Столетов | страница 45



В России в те годы не было условий для научно-исследовательской работы. Русским ученым приходилось осуществлять свои замыслы в заграничных лабораториях.

Об этом убедительно рассказывает знаменитый химик Владимир Васильевич Марковников (1838–1904), побывавший в Лейпциге, в лаборатории у химика Кольбе.

В лабораторию Кольбе Марковников пришел зрелым ученым. «Мое положение в лаборатории Кольбе, — пишет он, — было несколько иное, чем всех остальных. Уже три года как я был магистром и работал над своими темами. Уже в первые годы по приезде в Германию я убедился, что Казанская лаборатория в теоретическом отношении далеко опередила все лаборатории Германии, курсы же лекций были слишком элементарны. Не особенно много также пришлось пользоваться и практическими указаниями профессоров».

Взгляды Марковникова на основные вопросы органической химии были несравненно глубже взглядов тогдашних немецких химиков.
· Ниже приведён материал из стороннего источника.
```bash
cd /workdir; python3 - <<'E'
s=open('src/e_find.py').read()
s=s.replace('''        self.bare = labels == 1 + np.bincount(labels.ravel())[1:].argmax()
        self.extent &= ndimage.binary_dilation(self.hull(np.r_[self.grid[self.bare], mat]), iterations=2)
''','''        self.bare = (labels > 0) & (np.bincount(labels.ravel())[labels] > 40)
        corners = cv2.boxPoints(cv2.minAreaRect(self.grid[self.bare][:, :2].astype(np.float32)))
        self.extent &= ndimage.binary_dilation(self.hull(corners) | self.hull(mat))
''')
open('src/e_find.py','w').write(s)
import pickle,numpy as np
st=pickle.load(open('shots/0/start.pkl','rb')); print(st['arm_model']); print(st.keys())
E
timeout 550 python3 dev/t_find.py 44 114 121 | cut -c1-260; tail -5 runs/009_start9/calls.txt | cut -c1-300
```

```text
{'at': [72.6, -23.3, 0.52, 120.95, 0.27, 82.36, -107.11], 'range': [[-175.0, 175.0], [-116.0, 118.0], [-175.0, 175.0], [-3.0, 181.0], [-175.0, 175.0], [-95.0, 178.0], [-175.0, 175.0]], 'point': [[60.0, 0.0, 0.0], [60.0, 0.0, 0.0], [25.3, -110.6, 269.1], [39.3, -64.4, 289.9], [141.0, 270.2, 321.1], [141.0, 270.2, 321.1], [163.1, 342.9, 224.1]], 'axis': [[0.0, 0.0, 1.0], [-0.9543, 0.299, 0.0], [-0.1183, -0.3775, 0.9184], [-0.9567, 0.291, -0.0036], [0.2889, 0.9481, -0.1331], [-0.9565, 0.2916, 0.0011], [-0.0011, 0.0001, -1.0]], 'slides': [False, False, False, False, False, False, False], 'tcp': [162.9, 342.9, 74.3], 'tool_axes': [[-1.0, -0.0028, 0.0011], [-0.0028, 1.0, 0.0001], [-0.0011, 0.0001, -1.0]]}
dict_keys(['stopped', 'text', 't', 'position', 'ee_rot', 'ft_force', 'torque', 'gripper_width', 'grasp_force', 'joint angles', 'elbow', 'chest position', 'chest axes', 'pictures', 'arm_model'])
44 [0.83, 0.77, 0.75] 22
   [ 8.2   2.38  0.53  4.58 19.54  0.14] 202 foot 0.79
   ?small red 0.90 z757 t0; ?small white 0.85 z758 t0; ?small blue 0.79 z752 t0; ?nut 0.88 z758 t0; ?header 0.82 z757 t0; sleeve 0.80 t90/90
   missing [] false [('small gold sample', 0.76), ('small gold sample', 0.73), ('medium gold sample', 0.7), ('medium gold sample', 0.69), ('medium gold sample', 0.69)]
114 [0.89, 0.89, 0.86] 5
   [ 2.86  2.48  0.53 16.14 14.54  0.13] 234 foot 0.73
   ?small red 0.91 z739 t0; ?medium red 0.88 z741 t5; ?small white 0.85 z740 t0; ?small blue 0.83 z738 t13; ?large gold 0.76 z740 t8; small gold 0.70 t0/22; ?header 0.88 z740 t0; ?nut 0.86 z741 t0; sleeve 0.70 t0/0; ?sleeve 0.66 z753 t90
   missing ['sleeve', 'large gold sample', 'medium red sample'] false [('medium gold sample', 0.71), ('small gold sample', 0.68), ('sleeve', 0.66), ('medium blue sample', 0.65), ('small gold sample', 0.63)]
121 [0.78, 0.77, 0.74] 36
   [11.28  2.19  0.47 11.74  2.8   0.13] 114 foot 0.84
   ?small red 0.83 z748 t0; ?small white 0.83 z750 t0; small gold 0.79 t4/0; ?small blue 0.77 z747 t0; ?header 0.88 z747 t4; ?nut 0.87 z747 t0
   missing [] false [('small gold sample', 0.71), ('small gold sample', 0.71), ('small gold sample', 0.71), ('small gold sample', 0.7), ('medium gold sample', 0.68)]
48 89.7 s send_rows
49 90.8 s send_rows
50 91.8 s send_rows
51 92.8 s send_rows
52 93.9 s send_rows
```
Работы, которые Марковников собирался поставить в лаборатории Кольбе, зачастую встречали резкое противодействие со стороны ее руководства. Марковникову приходилось выдерживать настоящие бои, добиваясь, чтобы намеченные им исследования были включены в план работы лаборатории.

С собственными планами ехали за границу и Сеченов, и Пирогов, и Менделеев, и Павлов… Таким же самостоятельным ученым с ясным пониманием своих целей был и Столетов. И его, как и многих русских ученых, поехать за границу вынудило отсутствие на родине условий для научно-исследовательской работы.

Будущий великий физик вскоре же выделился в кружке молодых ученых, слушавших лекции Кирхгофа по математической физике.

«Хотя большинство из нас, — рассказывал впоследствии К. А. Тимирязеву В. Ф. Лугинин, бывший участником этого кружка, — были старше Столетова и многие обладали очень основательным математическим образованием, но с первых же разов, как мы стали собираться для составления лекций, он резко выдвинулся вперед; то, чего мы добивались с трудом, ему давалось шутя, и вскоре он сделался уже не простым сотрудником, а руководителем наших знаний».

«Могу со своей стороны прибавить, — писал Тимирязев, — что когда, через несколько уже лет, я в свою очередь провел в Гейдельберге несколько семестров, посещая, между прочим, и практические занятия у Кирхгофа, мне доводилось слышать еще свежее предание об одном молодом русском, с виду почти мальчике, изумлявшем всех своими блестящими способностями».

В одном из писем Кирхгоф называет Столетова самым талантливым из своих слушателей. До какой степени Кирхгоф ценил и уважал Александра Григорьевича, показывает то, что впоследствии он постоянно посылал ему рукописи своих трудов, прежде чем отправить их в печать.